I have entered a completely foreign land, one of misery and poverty, of stigmatised people. It is difficult to differentiate between the many ramshackle huts, as often there is practically nothing in them: dirty dishes on the bare ground, a wood-burning stove in one corner and a pile of rags in the other, and that is all.
"It is generally assumed that Roma in Slovenia ceased being nomadic in the 1970s, but it was actually much earlier than that. Roma living in the Črnomelj area built a permanent settlement in around the year 1890. It is however true that it was the state authorities that forced them to abandon their nomadic lifestyle, and it was often the municipalities that told them where to settle," explains Jerneja Turin. Owing to the opposition of the local population, and also economic self-interest, the Roma were made to settle in and out-of-the-way areas that for the most part were unsuitable for construction. In the former Yugoslavia the land they lived on belonged to the state, but the administration still failed to regulate the legal status of their dwellings, something for which the Roma are still penalised today.
Silva and Zvonimir Hudurovac live at Number 29, Mihelja Vas. The red house number plate on the temporary brick building hangs there as if to mock the occupiers. Silva and Zvonimir's home, in which they live with their teenage daughter, consists of one room with a door and windows, but no bathroom or toilet. Since their house was illegally built, they have neither water nor electricity. They seem to manage somehow, though. They get water from a cemetery five kilometres away. But in winter, when the frost arrives, the caretaker turns off the water supply to prevent the pipes from cracking. Luckily, cold usually comes with some snow, doesn't it? All you have to do is melt it. The family also have a generator for electricity. The only problem is that it is thirsty and gets through quite a lot of fuel in just a few hours. As they live on a little over 200 euros a month, they do not run it very often.
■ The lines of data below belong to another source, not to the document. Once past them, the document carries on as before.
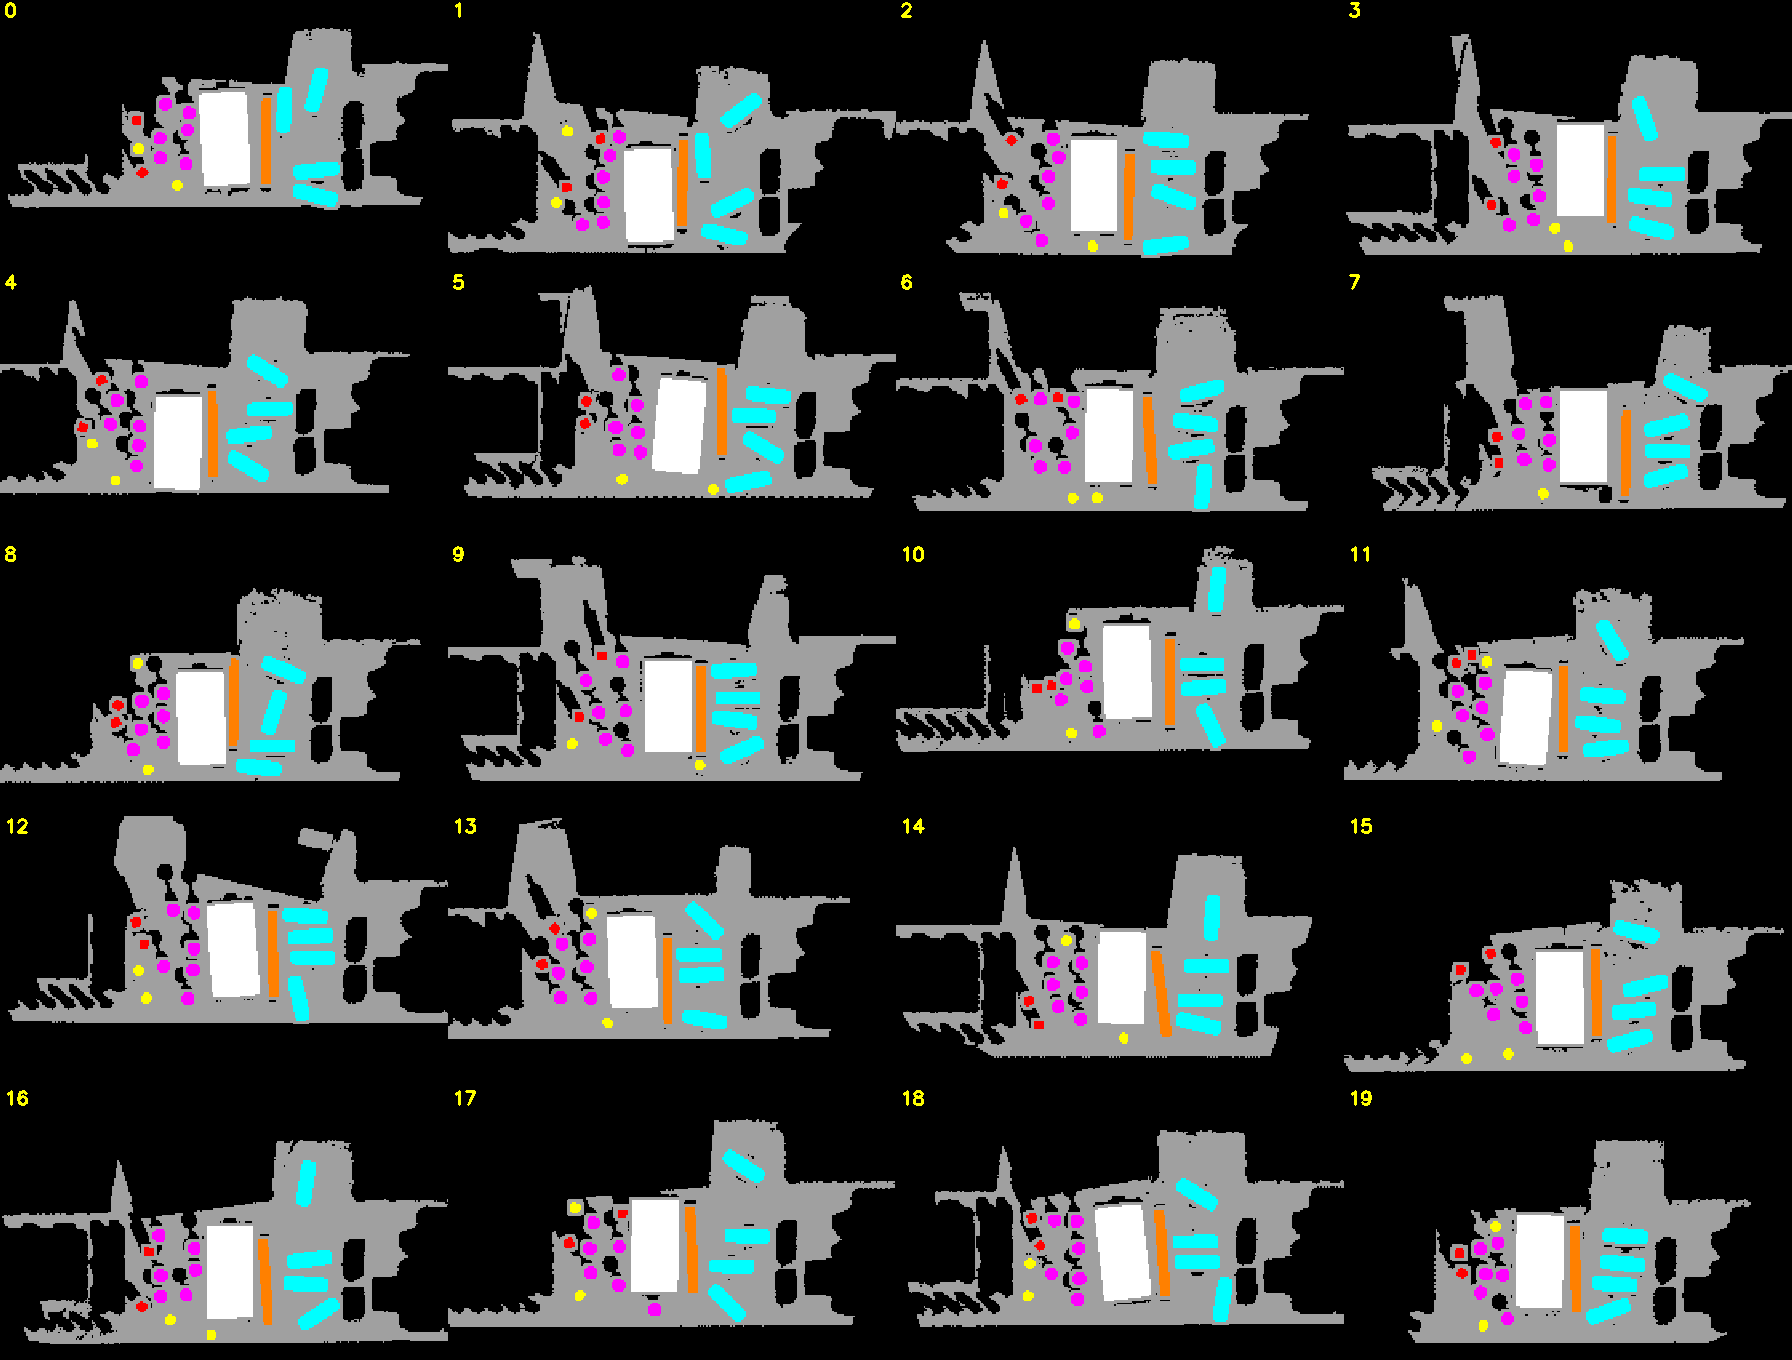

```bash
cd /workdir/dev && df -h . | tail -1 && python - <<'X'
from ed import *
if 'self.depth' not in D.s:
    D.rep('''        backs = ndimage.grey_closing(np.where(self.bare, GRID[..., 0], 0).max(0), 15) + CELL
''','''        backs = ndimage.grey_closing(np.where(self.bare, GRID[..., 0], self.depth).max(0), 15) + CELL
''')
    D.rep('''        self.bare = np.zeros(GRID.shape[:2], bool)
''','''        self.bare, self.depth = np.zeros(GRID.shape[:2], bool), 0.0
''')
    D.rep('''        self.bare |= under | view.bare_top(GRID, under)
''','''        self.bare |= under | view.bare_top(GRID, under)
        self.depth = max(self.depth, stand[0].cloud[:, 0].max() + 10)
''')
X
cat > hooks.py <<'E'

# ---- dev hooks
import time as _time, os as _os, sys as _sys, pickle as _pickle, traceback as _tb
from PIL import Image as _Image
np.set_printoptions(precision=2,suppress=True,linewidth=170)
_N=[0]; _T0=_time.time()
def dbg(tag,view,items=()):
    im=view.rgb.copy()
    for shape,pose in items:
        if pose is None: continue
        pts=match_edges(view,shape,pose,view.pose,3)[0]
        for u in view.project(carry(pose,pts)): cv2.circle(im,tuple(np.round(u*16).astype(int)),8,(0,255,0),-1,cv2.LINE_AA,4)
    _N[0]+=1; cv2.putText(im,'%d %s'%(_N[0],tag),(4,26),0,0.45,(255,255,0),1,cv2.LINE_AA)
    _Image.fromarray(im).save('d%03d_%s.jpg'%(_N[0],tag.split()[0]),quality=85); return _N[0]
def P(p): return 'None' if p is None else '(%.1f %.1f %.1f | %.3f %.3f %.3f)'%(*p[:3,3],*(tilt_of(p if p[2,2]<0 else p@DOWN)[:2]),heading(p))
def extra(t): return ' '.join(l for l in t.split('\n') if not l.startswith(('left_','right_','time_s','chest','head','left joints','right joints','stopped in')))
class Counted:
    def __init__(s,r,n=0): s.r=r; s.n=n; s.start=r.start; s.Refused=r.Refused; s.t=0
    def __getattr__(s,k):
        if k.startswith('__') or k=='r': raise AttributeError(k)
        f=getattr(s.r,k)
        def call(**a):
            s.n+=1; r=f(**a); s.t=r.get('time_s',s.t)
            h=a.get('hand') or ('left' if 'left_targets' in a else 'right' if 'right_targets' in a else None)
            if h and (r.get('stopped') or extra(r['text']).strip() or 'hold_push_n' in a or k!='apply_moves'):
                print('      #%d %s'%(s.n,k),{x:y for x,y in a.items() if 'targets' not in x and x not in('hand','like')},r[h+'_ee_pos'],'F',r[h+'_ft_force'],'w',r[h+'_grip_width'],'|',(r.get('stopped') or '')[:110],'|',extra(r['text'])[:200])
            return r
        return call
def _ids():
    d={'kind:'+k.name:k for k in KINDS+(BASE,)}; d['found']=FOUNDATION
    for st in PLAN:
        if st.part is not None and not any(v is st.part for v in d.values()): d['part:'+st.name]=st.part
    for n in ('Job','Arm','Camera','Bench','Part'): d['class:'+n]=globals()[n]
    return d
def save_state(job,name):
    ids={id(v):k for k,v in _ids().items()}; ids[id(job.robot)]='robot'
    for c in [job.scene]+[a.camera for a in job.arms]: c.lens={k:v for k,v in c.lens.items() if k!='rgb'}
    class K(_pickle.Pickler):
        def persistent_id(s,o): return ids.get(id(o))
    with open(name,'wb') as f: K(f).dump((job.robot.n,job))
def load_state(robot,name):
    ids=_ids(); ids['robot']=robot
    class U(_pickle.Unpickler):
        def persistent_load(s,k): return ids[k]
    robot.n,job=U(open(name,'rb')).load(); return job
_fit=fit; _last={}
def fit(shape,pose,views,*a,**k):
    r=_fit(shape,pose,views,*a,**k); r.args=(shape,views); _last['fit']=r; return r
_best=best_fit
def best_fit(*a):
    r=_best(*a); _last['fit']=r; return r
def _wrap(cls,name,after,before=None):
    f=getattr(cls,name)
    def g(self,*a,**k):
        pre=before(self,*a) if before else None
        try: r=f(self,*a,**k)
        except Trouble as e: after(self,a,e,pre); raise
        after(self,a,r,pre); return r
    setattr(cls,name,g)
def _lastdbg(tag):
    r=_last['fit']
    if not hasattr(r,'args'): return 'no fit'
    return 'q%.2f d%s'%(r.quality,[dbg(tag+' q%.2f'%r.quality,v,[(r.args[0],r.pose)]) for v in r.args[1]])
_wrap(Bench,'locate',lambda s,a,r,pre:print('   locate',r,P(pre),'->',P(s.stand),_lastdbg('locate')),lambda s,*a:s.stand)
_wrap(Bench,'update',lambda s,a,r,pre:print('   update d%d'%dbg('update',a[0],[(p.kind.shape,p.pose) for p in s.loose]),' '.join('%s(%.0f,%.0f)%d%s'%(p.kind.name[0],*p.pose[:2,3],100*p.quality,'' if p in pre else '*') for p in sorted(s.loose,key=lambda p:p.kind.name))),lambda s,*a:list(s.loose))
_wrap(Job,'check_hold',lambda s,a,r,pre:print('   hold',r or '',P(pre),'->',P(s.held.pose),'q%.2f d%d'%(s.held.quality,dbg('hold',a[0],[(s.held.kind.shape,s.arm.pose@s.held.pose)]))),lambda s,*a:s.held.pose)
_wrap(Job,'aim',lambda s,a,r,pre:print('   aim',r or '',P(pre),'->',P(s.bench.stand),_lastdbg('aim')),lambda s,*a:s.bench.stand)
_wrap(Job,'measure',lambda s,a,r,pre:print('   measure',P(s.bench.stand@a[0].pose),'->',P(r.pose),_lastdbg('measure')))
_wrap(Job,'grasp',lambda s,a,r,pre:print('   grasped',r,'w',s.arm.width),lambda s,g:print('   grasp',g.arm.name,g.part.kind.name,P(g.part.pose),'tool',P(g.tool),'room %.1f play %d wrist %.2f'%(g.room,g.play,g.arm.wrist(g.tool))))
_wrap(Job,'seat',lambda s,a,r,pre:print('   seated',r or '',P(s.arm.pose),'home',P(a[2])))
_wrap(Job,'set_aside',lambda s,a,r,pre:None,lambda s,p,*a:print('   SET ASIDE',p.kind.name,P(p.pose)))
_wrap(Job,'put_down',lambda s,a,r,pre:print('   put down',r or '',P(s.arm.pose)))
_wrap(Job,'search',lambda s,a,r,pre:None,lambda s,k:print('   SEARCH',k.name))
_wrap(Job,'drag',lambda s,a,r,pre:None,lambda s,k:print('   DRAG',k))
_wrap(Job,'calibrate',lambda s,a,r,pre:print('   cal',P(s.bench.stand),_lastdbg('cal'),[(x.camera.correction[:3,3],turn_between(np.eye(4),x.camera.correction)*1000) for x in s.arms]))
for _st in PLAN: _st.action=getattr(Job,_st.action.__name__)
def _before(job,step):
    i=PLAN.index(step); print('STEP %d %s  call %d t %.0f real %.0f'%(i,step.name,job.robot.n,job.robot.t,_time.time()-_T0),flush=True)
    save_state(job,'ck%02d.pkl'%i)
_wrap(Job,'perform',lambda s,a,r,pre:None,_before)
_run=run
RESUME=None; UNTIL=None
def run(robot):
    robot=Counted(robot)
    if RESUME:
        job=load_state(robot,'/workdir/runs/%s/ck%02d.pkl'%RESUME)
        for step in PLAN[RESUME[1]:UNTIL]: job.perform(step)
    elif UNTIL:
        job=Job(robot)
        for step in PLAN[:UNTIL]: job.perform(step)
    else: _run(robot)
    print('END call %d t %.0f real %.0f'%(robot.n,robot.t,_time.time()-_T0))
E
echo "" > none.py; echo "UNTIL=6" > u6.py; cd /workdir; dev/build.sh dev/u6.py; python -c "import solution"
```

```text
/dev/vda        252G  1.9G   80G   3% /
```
So they do not need a washing machine, and there is no need to worry about food supplies, Without a fridge and freezer to store it in, food would only attract more rats and cockroaches, which the place is crawling with already.
Jean-Paul Sartre famously said that it is not enough to be born a bourgeois; one must live one's life as a bourgeois! To paraphrase this idea, we might say: it is not enough to be born a Roma, one must live one's life as a Roma. And in Slovenia this usually means that Roma children do not have a warm, home-like environment and that their children will probably not have one either.
"We want to tell our fellow-citizens in Slovenia that not all Roma wish to live in isolated settlements," says Jerneja Turin. "It may be true that many people would now refuse to move, as they have lived here for their entire lives. However, I can assure you that none of them would object to living in better conditions. Many of them do not want to live in state-funded non-profit housing, as that would limit their way of life. But that does not mean that many would not leave their settlements in an instant, if given the chance. Some of them are afraid of the violence of their neighbours, of other Roma."
We sit at the table in the house that Liljana shares with her husband Milan Novak. His surname used to be Brajdić, but he changed it to make it easier to find work, or at least to stand a chance of getting a job interview. Jerneja looks through the official letters from the highest state institutions that have arrived in response to Liljana's request for help in obtaining decent housing, a request she sent to the office of the President of the Republic. The Ministry of the Environment and Spatial Planning, the Ministry of Labour, Family and Social Affairs, the Ministry of Health… All expressed the wish – no doubt a sincere one – that the family's housing difficulties would be resolved as soon as possible, and referred her to the local authority, the municipality of Škocjan. The situation of the Roma in Dobruška Vas (formerly part of the municipality of Novo Mesto) is even more absurd, since it was the municipality itself that settled the first Roma family here. On land classified as unsuitable for construction, of course. It is therefore difficult to understand why the local officials have never tried to sort out the formalities. And since the Roma are constantly facing the threat of their houses being demolished, they do not improve them in any way…
"It always ends up back at the municipality offices," says Liljana bitterly. The local authority has no non-profit housing. The Novak family has known that for a long time.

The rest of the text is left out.